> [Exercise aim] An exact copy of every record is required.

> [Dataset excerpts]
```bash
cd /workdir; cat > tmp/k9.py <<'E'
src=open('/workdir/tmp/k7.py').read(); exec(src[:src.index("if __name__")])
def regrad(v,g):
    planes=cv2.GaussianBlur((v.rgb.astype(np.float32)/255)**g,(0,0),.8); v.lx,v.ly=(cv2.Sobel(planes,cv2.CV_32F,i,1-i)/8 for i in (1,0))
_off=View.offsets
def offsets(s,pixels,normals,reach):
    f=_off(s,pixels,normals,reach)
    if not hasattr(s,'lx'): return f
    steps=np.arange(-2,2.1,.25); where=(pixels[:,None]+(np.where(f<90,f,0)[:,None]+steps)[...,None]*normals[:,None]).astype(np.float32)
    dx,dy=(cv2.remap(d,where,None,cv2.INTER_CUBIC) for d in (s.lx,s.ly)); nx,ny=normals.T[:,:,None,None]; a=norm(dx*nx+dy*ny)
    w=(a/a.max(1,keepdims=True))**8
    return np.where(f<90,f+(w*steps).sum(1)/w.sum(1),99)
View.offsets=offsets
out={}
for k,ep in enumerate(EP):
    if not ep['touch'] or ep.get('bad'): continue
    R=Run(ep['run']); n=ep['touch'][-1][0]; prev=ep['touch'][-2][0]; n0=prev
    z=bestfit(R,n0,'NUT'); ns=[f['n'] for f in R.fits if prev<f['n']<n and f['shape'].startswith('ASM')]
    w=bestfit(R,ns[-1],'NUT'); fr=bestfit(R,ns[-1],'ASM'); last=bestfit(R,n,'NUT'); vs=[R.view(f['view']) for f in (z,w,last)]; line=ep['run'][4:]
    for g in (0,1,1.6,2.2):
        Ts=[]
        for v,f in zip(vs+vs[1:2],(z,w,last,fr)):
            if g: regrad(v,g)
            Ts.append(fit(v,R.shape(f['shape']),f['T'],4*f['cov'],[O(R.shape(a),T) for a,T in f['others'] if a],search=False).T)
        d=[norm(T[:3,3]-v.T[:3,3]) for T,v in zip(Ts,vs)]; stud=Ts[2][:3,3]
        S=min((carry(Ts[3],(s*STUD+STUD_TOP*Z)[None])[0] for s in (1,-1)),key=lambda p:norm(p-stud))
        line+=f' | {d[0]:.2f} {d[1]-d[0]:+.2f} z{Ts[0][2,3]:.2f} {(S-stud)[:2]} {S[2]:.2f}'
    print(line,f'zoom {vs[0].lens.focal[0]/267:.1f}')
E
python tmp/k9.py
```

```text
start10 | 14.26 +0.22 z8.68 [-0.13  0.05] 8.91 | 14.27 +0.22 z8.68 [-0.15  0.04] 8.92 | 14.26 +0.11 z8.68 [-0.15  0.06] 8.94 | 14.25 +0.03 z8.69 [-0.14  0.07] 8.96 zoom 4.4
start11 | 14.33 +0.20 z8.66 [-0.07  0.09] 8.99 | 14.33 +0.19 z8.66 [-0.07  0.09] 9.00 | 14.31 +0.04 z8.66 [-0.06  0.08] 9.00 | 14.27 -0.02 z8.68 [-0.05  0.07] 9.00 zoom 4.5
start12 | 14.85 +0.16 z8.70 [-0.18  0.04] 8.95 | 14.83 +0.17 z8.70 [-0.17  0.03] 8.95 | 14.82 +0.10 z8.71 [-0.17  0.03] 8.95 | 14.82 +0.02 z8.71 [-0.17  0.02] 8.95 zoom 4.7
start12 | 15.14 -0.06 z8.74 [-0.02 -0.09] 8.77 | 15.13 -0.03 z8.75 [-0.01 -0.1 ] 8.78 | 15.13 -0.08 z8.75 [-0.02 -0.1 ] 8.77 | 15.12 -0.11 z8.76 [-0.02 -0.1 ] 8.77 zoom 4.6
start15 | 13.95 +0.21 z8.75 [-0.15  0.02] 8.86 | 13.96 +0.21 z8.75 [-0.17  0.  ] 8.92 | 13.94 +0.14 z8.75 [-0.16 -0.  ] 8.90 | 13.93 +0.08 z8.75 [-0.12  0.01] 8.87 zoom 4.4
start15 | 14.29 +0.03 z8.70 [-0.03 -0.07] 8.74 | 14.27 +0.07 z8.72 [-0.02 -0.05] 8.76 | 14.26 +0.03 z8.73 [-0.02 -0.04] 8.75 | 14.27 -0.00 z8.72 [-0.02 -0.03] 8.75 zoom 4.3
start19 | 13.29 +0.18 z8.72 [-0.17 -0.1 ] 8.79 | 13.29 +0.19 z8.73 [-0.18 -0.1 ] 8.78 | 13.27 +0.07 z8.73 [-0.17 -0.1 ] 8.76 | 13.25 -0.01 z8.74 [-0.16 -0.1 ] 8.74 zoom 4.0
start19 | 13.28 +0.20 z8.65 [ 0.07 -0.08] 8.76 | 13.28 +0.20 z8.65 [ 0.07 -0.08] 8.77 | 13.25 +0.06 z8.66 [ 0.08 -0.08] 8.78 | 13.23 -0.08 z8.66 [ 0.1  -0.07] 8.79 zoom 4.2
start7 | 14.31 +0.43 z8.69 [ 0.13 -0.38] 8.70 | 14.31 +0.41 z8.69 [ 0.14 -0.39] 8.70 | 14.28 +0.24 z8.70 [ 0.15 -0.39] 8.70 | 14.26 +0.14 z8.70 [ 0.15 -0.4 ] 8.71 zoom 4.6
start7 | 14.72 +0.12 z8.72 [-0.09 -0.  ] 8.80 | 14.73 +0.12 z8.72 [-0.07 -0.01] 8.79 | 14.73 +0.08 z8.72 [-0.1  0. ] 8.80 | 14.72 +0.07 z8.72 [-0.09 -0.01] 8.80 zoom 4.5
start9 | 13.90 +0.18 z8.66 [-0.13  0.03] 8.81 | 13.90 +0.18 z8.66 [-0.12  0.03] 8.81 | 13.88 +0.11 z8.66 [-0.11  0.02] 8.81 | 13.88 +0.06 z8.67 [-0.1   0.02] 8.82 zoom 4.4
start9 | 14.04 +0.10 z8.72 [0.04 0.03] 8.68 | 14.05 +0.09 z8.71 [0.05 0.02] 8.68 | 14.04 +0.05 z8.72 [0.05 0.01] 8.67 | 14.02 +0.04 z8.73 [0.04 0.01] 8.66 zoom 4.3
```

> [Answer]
```bash
cd /workdir; cat > tmp/k9.py <<'E'
src=open('/workdir/tmp/k7.py').read(); exec(src[:src.index("if __name__")])
def regrad(v,g):
    planes=cv2.GaussianBlur((v.rgb.astype(np.float32)/255)**g,(0,0),.8); v.lx,v.ly=(cv2.Sobel(planes,cv2.CV_32F,i,1-i)/8 for i in (1,0))
_off=View.offsets
def offsets(s,pixels,normals,reach):
    f=_off(s,pixels,normals,reach)
    if not hasattr(s,'lx'): return f
    steps=np.arange(-2,2.1,.25); where=(pixels[:,None]+(np.where(f<90,f,0)[:,None]+steps)[...,None]*normals[:,None]).astype(np.float32)
    dx,dy=(cv2.remap(d,where,None,cv2.INTER_CUBIC) for d in (s.lx,s.ly)); nx,ny=normals.T[:,:,None,None]; a=norm(dx*nx+dy*ny)
    w=(a/a.max(1,keepdims=True))**8
    return np.where(f<90,f+(w*steps).sum(1)/w.sum(1),99)
View.offsets=offsets
out={}
for k,ep in enumerate(EP):
    if not ep['touch'] or ep.get('bad'): continue
    R=Run(ep['run']); n=ep['touch'][-1][0]; prev=ep['touch'][-2][0]; n0=prev
    z=bestfit(R,n0,'NUT'); ns=[f['n'] for f in R.fits if prev<f['n']<n and f['shape'].startswith('ASM')]
    w=bestfit(R,ns[-1],'NUT'); fr=bestfit(R,ns[-1],'ASM'); last=bestfit(R,n,'NUT'); vs=[R.view(f['view']) for f in (z,w,last)]; line=ep['run'][4:]
    for g in (0,1,1.6,2.2):
        Ts=[]
        for v,f in zip(vs+vs[1:2],(z,w,last,fr)):
            if g: regrad(v,g)
            Ts.append(fit(v,R.shape(f['shape']),f['T'],4*f['cov'],[O(R.shape(a),T) for a,T in f['others'] if a],search=False).T)
        d=[norm(T[:3,3]-v.T[:3,3]) for T,v in zip(Ts,vs)]; stud=Ts[2][:3,3]
        S=min((carry(Ts[3],(s*STUD+STUD_TOP*Z)[None])[0] for s in (1,-1)),key=lambda p:norm(p-stud))
        line+=f' | {d[0]:.2f} {d[1]-d[0]:+.2f} z{Ts[0][2,3]:.2f} {(S-stud)[:2]} {S[2]:.2f}'
    print(line,f'zoom {vs[0].lens.focal[0]/267:.1f}')
E
python tmp/k9.py
```

```text
start10 | 14.26 +0.22 z8.68 [-0.13  0.05] 8.91 | 14.27 +0.22 z8.68 [-0.15  0.04] 8.92 | 14.26 +0.11 z8.68 [-0.15  0.06] 8.94 | 14.25 +0.03 z8.69 [-0.14  0.07] 8.96 zoom 4.4
start11 | 14.33 +0.20 z8.66 [-0.07  0.09] 8.99 | 14.33 +0.19 z8.66 [-0.07  0.09] 9.00 | 14.31 +0.04 z8.66 [-0.06  0.08] 9.00 | 14.27 -0.02 z8.68 [-0.05  0.07] 9.00 zoom 4.5
start12 | 14.85 +0.16 z8.70 [-0.18  0.04] 8.95 | 14.83 +0.17 z8.70 [-0.17  0.03] 8.95 | 14.82 +0.10 z8.71 [-0.17  0.03] 8.95 | 14.82 +0.02 z8.71 [-0.17  0.02] 8.95 zoom 4.7
start12 | 15.14 -0.06 z8.74 [-0.02 -0.09] 8.77 | 15.13 -0.03 z8.75 [-0.01 -0.1 ] 8.78 | 15.13 -0.08 z8.75 [-0.02 -0.1 ] 8.77 | 15.12 -0.11 z8.76 [-0.02 -0.1 ] 8.77 zoom 4.6
start15 | 13.95 +0.21 z8.75 [-0.15  0.02] 8.86 | 13.96 +0.21 z8.75 [-0.17  0.  ] 8.92 | 13.94 +0.14 z8.75 [-0.16 -0.  ] 8.90 | 13.93 +0.08 z8.75 [-0.12  0.01] 8.87 zoom 4.4
start15 | 14.29 +0.03 z8.70 [-0.03 -0.07] 8.74 | 14.27 +0.07 z8.72 [-0.02 -0.05] 8.76 | 14.26 +0.03 z8.73 [-0.02 -0.04] 8.75 | 14.27 -0.00 z8.72 [-0.02 -0.03] 8.75 zoom 4.3
start19 | 13.29 +0.18 z8.72 [-0.17 -0.1 ] 8.79 | 13.29 +0.19 z8.73 [-0.18 -0.1 ] 8.78 | 13.27 +0.07 z8.73 [-0.17 -0.1 ] 8.76 | 13.25 -0.01 z8.74 [-0.16 -0.1 ] 8.74 zoom 4.0
start19 | 13.28 +0.20 z8.65 [ 0.07 -0.08] 8.76 | 13.28 +0.20 z8.65 [ 0.07 -0.08] 8.77 | 13.25 +0.06 z8.66 [ 0.08 -0.08] 8.78 | 13.23 -0.08 z8.66 [ 0.1  -0.07] 8.79 zoom 4.2
start7 | 14.31 +0.43 z8.69 [ 0.13 -0.38] 8.70 | 14.31 +0.41 z8.69 [ 0.14 -0.39] 8.70 | 14.28 +0.24 z8.70 [ 0.15 -0.39] 8.70 | 14.26 +0.14 z8.70 [ 0.15 -0.4 ] 8.71 zoom 4.6
start7 | 14.72 +0.12 z8.72 [-0.09 -0.  ] 8.80 | 14.73 +0.12 z8.72 [-0.07 -0.01] 8.79 | 14.73 +0.08 z8.72 [-0.1  0. ] 8.80 | 14.72 +0.07 z8.72 [-0.09 -0.01] 8.80 zoom 4.5
start9 | 13.90 +0.18 z8.66 [-0.13  0.03] 8.81 | 13.90 +0.18 z8.66 [-0.12  0.03] 8.81 | 13.88 +0.11 z8.66 [-0.11  0.02] 8.81 | 13.88 +0.06 z8.67 [-0.1   0.02] 8.82 zoom 4.4
start9 | 14.04 +0.10 z8.72 [0.04 0.03] 8.68 | 14.05 +0.09 z8.71 [0.05 0.02] 8.68 | 14.04 +0.05 z8.72 [0.05 0.01] 8.67 | 14.02 +0.04 z8.73 [0.04 0.01] 8.66 zoom 4.3
```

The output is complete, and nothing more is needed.